Papiamento has been an official language of Aruba since May 2003. In the former Netherlands Antilles, Papiamento was made an official language on 7 March 2007. After the dissolution of the Netherlands Antilles on 10 October 2010, Papiamento's official status was confirmed in the newly formed Caribbean Netherlands.

Venezuelan Spanish and American English are constant influences today. Code-switching and lexical borrowing from Spanish, Dutch and English among native speakers is common. This is considered as a threat to the development of the language because of the loss of the authentic and Creole "feel" of Papiamento.

Many immigrants from other parts of the Americas and the Caribbean choose to learn Papiamento because it is more practical in daily life on the islands. For Spanish-speakers, it is easier to learn than Dutch, because Papiamento uses many Spanish and Portuguese words.

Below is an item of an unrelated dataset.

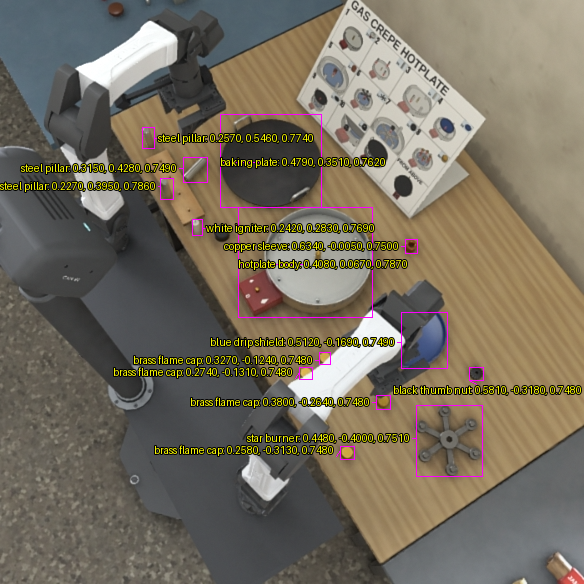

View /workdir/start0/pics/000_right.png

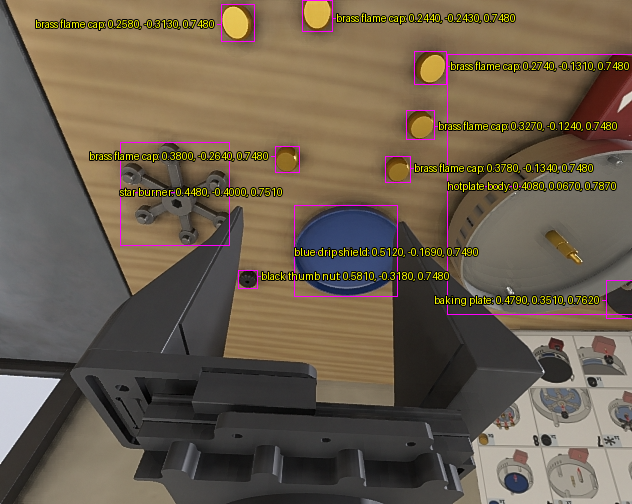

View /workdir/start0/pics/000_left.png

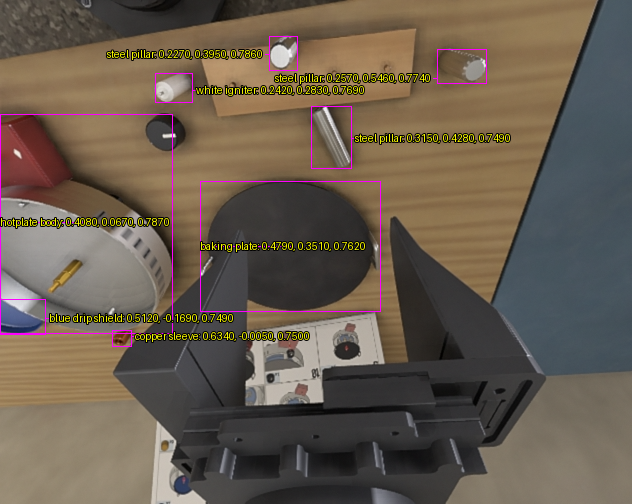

The first opera in Papiamento, adapted by Carel De Haseth from his novel Katibu di Shon, was performed at the Stadsschouwburg in Amsterdam on 1 July 2013, commemorating the 150th anniversary of the ending of slavery in the Dutch Caribbean.

=== Old Papiamento texts ===

The Papiamento language originates from about 1650. The oldest Papiamento texts that have been preserved are written letters. In the following three letters it can be seen that the words changed and the spelling became closer to the Dutch spelling. Although some words are no longer in use, the basis of Papiamento did not change much.

==== Piter May letter 1775 ====

The oldest letter dates from 1775. It was sent by the Sephardic Jew Abraham Andrade to his mistress Sarah Vaz Parro, about a family meeting in the centre of Curaçao.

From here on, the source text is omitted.